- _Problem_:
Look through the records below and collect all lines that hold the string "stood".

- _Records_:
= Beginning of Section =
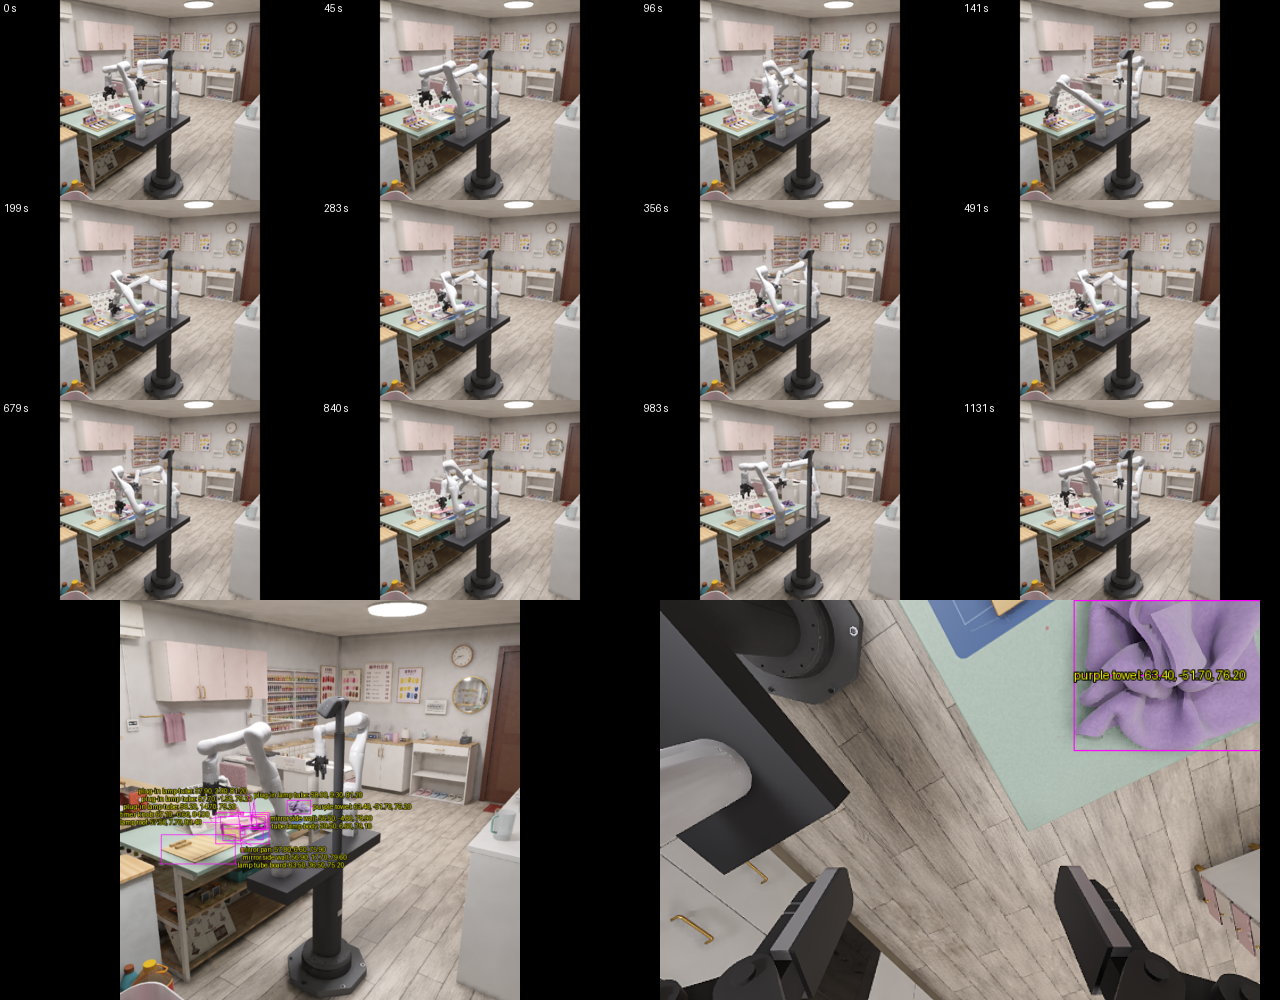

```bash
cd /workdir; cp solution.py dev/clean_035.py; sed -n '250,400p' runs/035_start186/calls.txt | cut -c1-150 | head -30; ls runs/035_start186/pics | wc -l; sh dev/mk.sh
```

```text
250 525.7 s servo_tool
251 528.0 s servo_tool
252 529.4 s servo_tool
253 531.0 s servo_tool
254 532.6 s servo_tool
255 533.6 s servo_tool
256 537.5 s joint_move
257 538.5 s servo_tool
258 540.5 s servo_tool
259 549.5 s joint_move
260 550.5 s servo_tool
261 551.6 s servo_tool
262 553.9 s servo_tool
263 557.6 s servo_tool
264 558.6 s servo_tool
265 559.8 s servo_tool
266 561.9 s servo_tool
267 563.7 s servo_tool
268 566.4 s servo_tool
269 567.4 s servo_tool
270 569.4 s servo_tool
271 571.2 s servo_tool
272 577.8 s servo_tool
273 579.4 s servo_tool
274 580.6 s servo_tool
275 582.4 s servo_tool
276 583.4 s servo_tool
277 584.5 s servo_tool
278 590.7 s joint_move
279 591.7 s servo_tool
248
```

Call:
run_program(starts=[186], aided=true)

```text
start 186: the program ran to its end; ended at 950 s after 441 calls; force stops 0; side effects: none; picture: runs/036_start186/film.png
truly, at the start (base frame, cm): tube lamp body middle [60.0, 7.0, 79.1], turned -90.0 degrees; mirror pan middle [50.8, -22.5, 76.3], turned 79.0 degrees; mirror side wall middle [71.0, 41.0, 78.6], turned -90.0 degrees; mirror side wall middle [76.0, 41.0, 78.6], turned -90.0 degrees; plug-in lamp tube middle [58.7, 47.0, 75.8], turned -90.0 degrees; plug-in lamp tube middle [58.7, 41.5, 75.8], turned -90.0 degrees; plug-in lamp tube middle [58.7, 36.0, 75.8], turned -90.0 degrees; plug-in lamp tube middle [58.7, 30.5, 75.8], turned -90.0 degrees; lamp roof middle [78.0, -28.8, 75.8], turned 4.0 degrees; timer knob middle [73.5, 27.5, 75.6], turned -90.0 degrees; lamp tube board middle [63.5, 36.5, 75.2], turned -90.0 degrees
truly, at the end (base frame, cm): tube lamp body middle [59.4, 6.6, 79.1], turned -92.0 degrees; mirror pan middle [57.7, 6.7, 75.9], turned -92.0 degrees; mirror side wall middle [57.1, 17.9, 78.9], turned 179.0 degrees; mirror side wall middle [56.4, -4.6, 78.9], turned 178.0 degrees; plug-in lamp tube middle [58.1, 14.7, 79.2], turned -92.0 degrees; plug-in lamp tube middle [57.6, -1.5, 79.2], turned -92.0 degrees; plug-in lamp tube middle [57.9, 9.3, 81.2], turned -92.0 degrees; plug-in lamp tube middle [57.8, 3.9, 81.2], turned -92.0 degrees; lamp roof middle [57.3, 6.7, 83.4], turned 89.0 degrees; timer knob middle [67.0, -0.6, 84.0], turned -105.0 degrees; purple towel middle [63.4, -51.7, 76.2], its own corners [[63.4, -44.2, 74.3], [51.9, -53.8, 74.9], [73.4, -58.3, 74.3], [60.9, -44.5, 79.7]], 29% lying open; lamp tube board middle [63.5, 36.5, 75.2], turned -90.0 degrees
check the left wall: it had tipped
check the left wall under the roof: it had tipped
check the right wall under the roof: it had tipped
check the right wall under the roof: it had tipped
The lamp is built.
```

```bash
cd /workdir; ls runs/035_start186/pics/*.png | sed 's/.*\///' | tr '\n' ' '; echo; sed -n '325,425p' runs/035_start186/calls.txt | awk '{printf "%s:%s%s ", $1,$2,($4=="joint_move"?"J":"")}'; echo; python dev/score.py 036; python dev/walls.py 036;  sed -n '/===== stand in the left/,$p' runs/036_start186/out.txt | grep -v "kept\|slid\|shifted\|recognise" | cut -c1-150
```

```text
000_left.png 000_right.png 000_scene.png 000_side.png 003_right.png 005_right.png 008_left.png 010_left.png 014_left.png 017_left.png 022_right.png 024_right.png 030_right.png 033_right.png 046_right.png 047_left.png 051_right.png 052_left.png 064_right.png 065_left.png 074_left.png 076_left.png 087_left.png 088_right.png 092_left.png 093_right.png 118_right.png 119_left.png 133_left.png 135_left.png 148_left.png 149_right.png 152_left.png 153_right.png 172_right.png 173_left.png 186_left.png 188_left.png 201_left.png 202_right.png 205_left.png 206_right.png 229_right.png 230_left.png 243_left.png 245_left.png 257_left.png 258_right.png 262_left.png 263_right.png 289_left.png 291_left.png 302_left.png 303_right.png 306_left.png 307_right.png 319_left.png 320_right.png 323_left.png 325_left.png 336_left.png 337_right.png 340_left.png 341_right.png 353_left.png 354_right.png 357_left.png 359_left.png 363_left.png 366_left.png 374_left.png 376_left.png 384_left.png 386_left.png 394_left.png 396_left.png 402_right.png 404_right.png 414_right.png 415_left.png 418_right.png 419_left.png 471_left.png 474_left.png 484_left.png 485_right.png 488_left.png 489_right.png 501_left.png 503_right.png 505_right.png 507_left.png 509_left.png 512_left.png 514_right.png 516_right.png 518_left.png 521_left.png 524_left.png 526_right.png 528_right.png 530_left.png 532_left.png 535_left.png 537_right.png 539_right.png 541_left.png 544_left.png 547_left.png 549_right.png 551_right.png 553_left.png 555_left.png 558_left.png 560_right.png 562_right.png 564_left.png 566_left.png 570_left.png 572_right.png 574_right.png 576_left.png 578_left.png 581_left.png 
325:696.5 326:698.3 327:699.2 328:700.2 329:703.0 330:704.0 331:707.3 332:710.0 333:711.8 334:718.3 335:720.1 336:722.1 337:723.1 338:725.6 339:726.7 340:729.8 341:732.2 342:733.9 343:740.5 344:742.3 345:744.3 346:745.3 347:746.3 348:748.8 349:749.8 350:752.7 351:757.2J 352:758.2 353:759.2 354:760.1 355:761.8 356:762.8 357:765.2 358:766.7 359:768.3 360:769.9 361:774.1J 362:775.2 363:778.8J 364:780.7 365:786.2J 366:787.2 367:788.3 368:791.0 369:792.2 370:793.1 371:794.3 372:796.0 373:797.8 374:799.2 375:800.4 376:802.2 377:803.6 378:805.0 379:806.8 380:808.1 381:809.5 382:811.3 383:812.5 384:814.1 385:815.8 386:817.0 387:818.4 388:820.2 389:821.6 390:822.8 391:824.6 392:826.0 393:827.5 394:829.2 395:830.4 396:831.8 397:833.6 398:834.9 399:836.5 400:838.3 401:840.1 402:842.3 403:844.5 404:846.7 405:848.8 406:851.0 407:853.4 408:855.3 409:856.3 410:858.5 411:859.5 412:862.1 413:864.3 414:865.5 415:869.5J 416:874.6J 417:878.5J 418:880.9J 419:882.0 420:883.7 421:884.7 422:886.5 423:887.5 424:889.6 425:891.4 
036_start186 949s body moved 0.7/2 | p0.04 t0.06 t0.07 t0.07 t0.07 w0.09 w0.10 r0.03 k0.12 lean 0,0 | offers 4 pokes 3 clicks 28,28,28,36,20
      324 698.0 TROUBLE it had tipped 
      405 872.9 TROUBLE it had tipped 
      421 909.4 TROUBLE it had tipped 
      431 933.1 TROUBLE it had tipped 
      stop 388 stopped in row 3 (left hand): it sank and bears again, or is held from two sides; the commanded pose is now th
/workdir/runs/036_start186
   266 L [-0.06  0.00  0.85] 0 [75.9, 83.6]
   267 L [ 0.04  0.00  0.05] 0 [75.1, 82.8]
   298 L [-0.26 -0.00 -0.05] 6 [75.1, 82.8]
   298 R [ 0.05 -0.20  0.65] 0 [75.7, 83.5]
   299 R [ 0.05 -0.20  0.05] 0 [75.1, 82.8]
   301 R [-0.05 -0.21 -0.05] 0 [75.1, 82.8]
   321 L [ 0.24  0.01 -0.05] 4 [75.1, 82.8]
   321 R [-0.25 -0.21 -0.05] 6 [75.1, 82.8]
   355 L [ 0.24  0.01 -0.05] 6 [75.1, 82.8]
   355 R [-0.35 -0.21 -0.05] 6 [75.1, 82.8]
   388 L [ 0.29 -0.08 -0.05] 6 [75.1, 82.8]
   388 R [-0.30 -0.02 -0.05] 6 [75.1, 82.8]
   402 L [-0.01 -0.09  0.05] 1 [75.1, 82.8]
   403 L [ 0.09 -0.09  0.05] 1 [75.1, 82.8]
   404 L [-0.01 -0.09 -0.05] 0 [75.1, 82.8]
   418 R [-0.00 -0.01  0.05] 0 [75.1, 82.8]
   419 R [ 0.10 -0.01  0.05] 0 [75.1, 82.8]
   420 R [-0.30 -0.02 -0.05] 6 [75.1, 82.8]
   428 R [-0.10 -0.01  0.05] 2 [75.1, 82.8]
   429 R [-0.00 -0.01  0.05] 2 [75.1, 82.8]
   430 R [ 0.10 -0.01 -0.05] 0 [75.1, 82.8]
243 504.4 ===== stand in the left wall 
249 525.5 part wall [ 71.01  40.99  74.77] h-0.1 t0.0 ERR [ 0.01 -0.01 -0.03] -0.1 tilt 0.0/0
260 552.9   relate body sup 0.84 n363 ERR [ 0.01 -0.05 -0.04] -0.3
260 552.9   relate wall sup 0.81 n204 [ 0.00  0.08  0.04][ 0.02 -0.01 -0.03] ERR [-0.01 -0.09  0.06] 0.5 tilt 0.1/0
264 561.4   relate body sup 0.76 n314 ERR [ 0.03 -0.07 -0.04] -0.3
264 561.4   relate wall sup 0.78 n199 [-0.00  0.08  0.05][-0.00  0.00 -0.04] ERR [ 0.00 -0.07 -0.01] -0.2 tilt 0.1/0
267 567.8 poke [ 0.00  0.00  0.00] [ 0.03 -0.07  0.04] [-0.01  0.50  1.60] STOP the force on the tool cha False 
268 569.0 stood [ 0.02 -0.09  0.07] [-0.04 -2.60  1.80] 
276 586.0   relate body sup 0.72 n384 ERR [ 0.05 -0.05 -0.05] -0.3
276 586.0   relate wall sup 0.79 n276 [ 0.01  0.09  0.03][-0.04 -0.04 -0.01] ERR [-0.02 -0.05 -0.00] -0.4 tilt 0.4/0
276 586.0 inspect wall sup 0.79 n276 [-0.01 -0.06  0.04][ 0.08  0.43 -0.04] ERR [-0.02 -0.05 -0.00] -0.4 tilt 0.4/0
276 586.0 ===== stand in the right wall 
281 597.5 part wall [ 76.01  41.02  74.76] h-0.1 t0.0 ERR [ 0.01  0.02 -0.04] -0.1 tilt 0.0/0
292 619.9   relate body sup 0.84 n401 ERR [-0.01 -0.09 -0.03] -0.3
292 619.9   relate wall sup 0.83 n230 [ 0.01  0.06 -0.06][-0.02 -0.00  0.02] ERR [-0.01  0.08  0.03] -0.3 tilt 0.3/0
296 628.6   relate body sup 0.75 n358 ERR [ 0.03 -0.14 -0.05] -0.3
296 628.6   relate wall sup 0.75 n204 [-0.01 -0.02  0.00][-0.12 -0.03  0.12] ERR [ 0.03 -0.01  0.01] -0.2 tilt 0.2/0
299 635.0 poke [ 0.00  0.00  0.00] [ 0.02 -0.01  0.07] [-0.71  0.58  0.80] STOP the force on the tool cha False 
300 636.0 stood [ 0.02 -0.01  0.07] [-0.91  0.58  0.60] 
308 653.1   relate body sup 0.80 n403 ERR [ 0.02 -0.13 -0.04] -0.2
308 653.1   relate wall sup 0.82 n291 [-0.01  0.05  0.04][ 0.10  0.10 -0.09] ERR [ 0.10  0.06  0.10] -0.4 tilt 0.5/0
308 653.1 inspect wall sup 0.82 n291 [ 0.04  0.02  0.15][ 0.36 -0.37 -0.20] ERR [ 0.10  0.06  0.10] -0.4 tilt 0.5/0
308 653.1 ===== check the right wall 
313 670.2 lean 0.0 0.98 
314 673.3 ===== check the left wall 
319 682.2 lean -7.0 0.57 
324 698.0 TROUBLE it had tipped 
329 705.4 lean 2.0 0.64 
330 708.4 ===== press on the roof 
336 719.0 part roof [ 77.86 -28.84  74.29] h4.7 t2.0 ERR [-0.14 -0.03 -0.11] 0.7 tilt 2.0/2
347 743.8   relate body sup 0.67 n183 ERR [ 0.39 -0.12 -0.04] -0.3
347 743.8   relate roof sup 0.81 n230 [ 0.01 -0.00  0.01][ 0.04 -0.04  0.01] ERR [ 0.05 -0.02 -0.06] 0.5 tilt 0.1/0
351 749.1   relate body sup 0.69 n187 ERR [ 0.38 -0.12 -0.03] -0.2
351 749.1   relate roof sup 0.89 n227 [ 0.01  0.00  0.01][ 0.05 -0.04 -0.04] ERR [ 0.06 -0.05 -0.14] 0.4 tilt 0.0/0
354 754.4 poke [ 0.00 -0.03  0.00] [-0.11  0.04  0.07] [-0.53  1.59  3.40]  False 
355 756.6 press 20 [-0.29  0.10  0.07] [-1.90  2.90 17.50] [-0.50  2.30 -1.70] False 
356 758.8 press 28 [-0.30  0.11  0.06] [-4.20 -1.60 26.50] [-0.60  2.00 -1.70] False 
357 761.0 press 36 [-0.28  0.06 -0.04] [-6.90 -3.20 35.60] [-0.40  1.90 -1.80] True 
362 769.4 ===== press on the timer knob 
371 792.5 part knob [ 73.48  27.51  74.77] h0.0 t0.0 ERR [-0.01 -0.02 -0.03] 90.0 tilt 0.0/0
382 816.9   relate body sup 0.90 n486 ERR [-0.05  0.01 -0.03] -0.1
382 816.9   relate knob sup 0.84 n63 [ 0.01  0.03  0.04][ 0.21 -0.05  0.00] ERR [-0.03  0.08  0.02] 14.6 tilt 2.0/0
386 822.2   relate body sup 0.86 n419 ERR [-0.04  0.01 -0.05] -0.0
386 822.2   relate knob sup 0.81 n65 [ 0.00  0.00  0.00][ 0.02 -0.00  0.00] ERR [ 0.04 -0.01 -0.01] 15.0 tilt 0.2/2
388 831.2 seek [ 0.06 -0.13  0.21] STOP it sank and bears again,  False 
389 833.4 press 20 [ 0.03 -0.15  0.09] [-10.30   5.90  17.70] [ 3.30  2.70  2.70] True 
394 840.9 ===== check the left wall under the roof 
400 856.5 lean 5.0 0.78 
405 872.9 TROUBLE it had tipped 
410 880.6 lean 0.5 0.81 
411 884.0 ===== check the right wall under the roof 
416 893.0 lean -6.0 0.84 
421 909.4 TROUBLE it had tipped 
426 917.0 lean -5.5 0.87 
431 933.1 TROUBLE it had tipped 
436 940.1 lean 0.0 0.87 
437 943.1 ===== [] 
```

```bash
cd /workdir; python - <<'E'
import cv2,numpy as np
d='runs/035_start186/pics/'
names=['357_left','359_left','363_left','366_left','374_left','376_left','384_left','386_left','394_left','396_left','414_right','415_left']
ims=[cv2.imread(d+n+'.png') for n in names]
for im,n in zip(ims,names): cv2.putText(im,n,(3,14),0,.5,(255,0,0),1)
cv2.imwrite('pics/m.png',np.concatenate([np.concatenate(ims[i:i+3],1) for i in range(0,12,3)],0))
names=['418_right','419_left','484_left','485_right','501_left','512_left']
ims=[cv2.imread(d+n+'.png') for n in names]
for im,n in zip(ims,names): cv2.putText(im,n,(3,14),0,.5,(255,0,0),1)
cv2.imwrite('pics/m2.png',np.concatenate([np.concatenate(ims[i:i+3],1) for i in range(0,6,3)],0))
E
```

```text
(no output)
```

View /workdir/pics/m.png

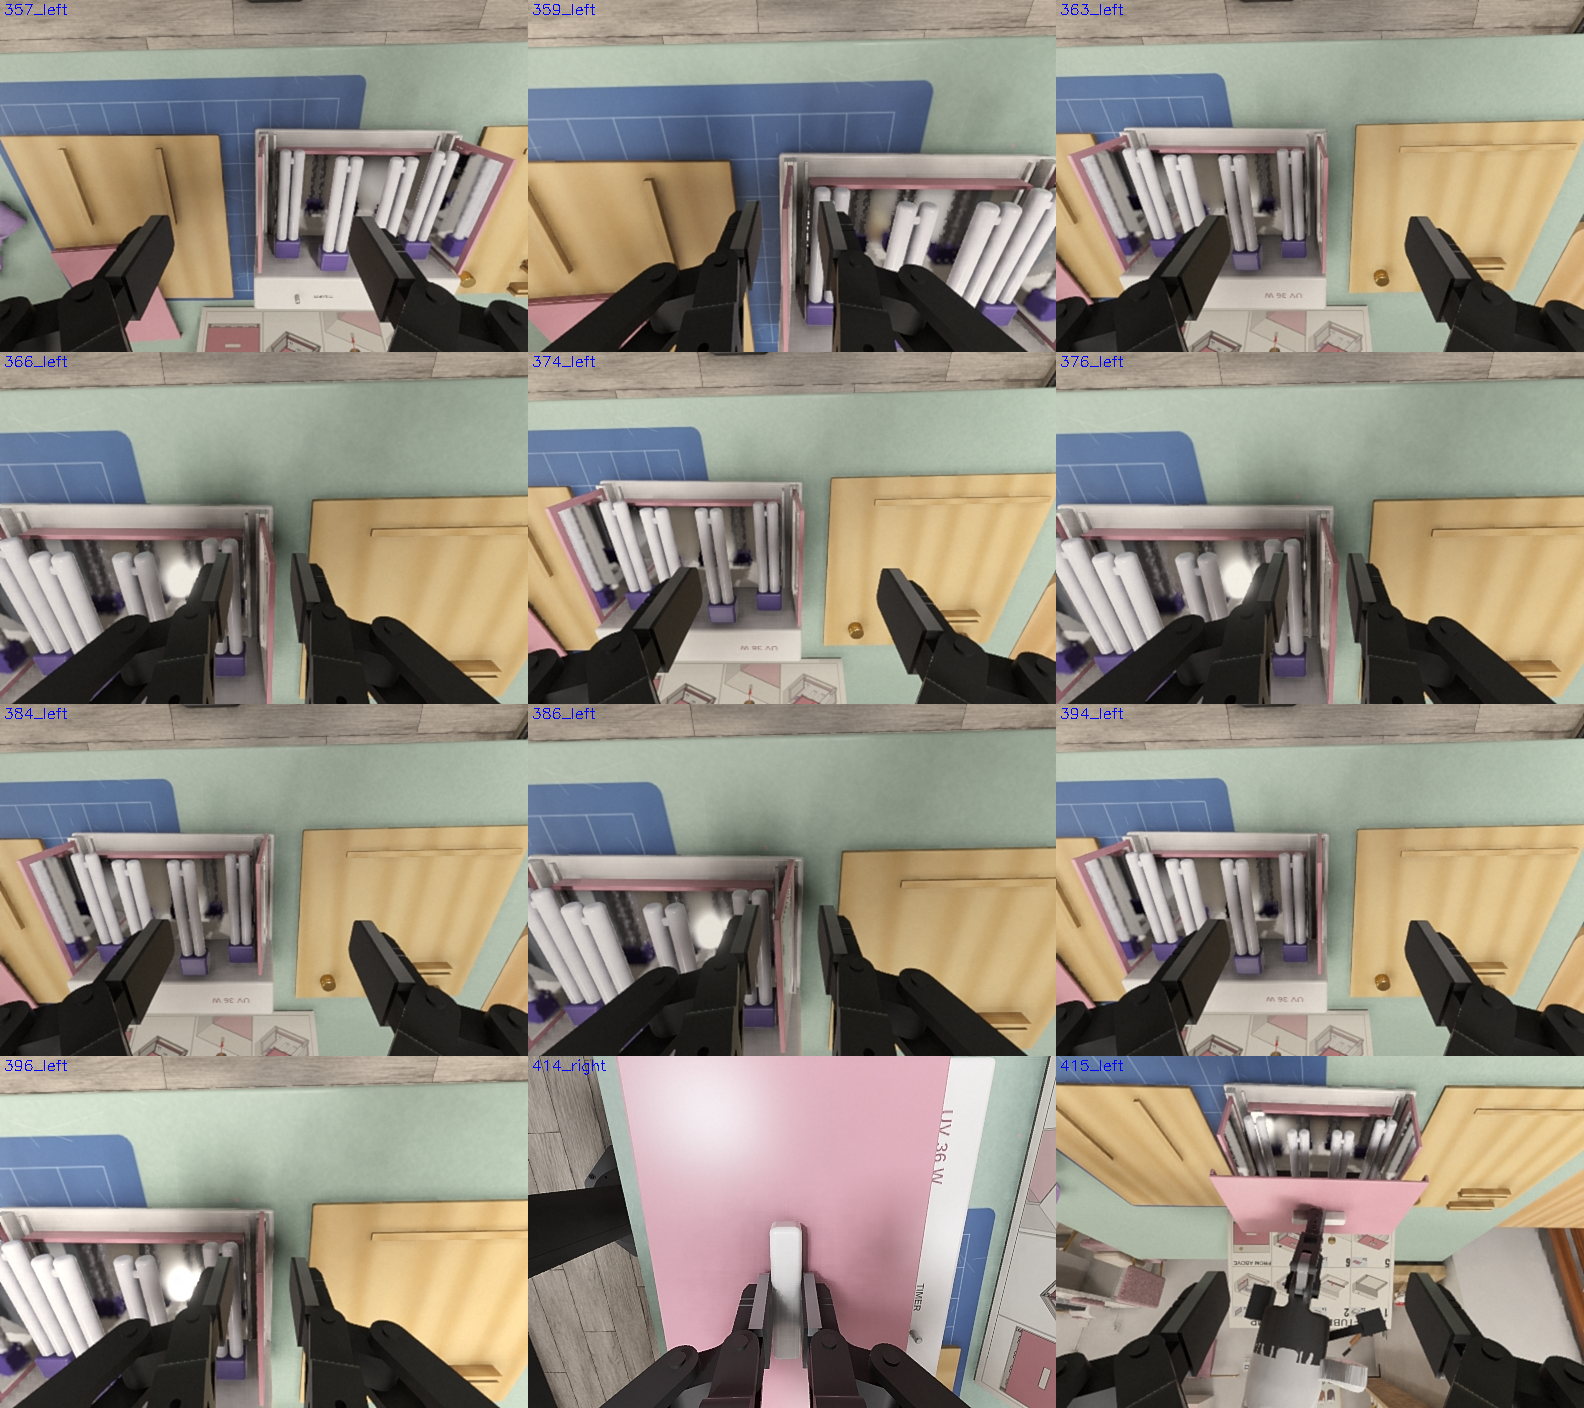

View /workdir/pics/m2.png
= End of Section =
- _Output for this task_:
268 569.0 stood [ 0.02 -0.09  0.07] [-0.04 -2.60  1.80] 
300 636.0 stood [ 0.02 -0.01  0.07] [-0.91  0.58  0.60] 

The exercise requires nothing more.